Hey everybody I am working on a program in c that tells you the least number of coins needed for any given amount of money. I have a program written that works for for every amount I have tested except for $4.20.

Here is my code:

#include <cs50.h>
#include <stdio.h>
#include <math.h>

int main(void)
{
    float f;
    int n, x, y, z, q, s, d, t;

    do {
        printf("How much change do you need?\n");
        f = GetFloat();
    } while(f <= 0);

    {
        n = (f * 100);
    }

    q = (n / 25);
    x = (n % 25);
    y = (x / 10);
    z = (x % 10);
    s = (z / 5);
    d = (z % 5);
    t = (q + y + s + d);

    {
        printf("%d\n" ,t);
    }
}

The strange thing is when I input 4.20 the output is 22 instead of 18 (16 quarters and 2 dimes). I did some sleuthing and found that the problem is with my variable x.
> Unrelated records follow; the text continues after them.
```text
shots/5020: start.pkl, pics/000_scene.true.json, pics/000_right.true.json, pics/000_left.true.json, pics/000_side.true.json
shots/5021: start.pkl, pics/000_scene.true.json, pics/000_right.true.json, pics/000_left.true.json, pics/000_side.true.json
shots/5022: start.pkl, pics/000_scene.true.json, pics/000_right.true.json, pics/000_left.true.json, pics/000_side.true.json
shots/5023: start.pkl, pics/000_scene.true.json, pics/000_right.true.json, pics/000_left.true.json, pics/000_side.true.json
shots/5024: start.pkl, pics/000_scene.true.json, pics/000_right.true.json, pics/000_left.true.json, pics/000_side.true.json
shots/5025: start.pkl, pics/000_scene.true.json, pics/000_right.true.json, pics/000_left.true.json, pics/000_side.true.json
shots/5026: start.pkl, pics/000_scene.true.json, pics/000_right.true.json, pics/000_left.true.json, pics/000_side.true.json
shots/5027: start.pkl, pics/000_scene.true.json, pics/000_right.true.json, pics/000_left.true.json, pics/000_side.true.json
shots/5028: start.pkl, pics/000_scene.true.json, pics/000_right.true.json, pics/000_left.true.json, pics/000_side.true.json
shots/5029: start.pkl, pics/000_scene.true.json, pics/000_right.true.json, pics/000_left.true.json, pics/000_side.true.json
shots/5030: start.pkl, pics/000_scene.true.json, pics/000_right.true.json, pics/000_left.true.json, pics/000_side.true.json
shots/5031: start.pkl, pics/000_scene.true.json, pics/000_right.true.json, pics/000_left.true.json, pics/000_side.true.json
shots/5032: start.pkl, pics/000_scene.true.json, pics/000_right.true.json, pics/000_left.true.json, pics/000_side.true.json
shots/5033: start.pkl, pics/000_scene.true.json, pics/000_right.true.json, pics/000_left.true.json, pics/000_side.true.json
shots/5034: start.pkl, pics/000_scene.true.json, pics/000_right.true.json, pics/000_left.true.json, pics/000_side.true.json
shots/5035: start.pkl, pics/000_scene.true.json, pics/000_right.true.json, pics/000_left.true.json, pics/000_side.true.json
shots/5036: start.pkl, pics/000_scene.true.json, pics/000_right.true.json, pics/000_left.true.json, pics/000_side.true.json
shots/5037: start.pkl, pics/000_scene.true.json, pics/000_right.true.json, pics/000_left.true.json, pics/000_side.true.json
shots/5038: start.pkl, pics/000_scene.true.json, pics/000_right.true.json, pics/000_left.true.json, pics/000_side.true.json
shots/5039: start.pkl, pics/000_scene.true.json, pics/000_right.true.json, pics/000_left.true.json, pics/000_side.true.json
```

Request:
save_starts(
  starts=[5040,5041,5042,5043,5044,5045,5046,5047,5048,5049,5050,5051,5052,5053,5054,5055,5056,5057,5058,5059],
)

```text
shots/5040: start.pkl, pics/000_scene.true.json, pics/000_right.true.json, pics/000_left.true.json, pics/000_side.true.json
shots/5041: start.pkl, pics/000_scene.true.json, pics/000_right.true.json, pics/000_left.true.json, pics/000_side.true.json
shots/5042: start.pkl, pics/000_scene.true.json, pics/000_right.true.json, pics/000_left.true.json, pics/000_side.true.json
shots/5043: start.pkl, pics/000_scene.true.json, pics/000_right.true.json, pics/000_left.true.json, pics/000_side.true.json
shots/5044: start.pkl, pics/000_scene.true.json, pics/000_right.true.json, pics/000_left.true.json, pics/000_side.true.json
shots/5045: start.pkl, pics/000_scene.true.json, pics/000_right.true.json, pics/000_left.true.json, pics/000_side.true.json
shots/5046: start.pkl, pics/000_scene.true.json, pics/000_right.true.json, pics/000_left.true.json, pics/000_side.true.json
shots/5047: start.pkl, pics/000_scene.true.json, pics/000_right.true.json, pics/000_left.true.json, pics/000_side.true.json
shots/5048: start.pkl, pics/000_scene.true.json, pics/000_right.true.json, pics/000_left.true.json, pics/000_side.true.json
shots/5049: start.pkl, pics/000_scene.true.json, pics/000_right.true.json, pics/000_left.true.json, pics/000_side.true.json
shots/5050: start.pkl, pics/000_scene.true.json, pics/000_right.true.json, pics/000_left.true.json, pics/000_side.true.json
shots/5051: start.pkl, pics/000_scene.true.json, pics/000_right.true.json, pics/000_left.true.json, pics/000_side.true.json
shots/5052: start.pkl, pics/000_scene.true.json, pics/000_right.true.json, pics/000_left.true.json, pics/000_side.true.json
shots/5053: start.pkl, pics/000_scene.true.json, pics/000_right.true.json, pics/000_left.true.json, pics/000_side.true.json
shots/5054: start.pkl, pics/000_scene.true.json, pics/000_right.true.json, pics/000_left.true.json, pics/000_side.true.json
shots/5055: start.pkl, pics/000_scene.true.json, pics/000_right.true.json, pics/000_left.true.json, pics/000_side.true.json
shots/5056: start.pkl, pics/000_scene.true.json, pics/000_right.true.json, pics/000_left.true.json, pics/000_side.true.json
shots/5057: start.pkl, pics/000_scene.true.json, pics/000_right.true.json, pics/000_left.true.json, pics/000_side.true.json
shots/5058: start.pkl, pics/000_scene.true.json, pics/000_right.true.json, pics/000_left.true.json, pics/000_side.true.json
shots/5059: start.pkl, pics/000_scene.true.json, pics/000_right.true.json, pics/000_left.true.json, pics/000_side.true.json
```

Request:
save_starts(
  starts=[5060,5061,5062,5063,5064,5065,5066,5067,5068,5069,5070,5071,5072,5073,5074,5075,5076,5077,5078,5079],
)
When I input 4.2, x gives me 19 and not 20 like it should. I tried other cases that I thought should have produced the same problem like 5.2 and 1.2 but it worked correctly in those cases. It might be a rounding issue but I would think that same error would also happen with those similar values.

Does anyone have an idea about why this might be happening?

PS I am fairly new to coding and I haven't gotten much formal instruction so I also welcome tips on better indentation and formatting if you see anything obvious.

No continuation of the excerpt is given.